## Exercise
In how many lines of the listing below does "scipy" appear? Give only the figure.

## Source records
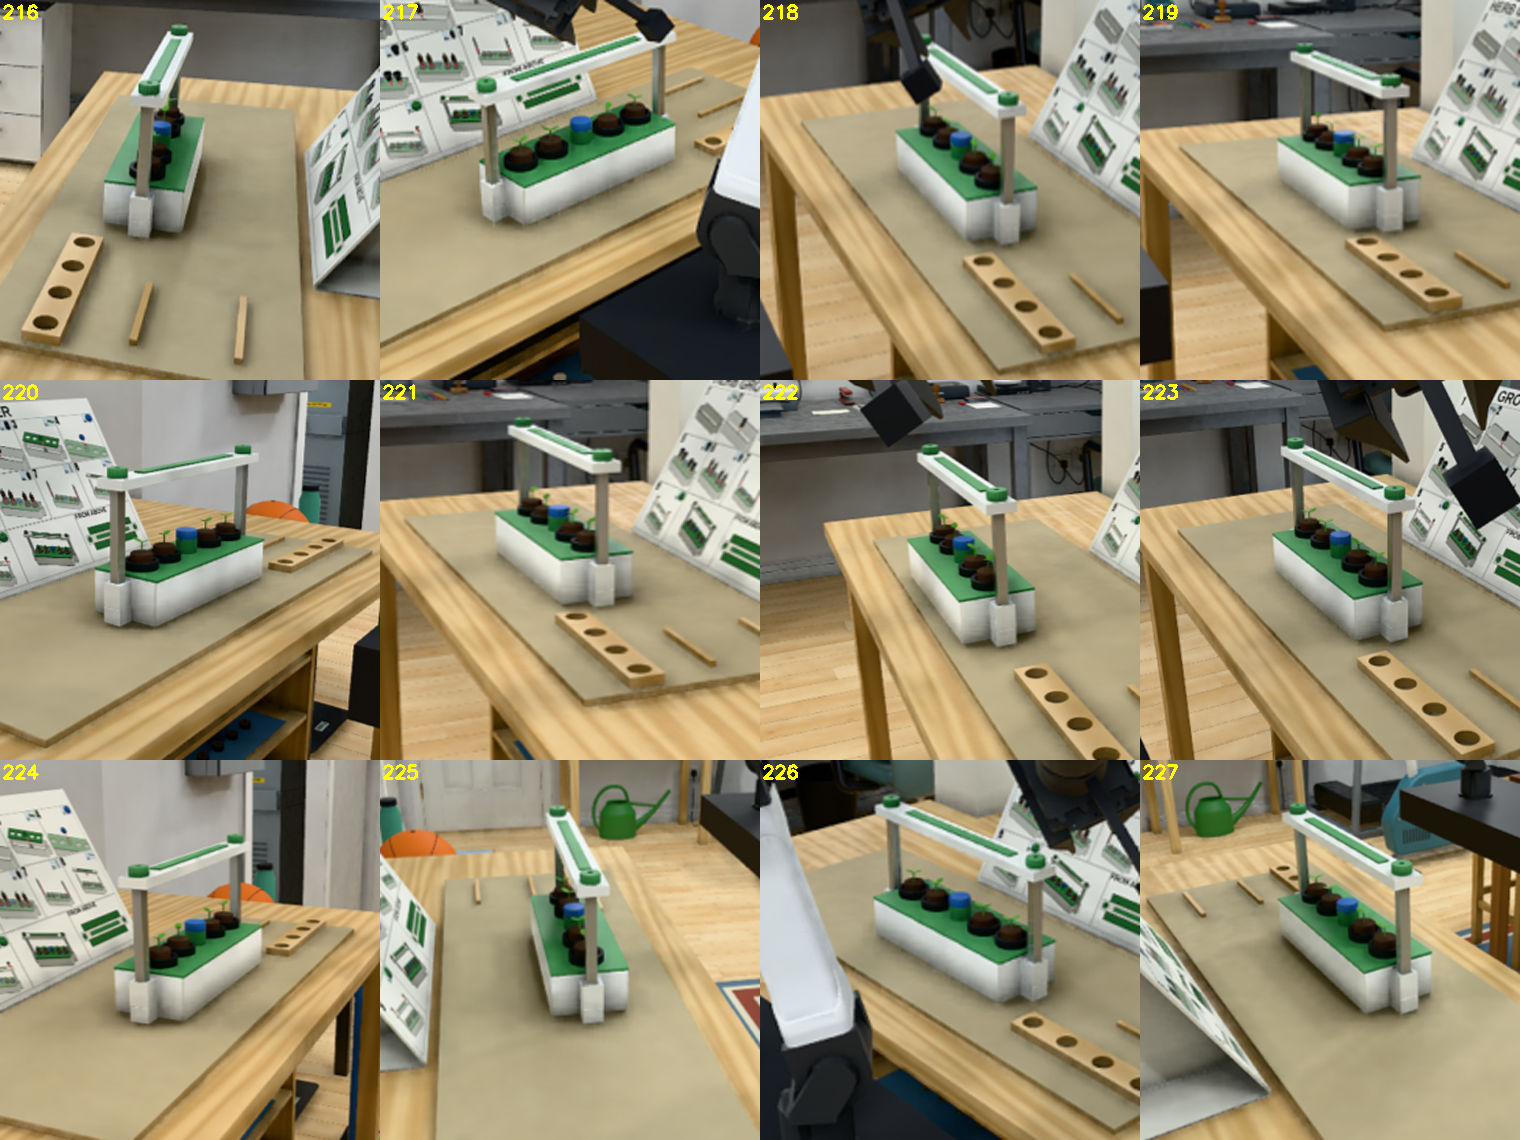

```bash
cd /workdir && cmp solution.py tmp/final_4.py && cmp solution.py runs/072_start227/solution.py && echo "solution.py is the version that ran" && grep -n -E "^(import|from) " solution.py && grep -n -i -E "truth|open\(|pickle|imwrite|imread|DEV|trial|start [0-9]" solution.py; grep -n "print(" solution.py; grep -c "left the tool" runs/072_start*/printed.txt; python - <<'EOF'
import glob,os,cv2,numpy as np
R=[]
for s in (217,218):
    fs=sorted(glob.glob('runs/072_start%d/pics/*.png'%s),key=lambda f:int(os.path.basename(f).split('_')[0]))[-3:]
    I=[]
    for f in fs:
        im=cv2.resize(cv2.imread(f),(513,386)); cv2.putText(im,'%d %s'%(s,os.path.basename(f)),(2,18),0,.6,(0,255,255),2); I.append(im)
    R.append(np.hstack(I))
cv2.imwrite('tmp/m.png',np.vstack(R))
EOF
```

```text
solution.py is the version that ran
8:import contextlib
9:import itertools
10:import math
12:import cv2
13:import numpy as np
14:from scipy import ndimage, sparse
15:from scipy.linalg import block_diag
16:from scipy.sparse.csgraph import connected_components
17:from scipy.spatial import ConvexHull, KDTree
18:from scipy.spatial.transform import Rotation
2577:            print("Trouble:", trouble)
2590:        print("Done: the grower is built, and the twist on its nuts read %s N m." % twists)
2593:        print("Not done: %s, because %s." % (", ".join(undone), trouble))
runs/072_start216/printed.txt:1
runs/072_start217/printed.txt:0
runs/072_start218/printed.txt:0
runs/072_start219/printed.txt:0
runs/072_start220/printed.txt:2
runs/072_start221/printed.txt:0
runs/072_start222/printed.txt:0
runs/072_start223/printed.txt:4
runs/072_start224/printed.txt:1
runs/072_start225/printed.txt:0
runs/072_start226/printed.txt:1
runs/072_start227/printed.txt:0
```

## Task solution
5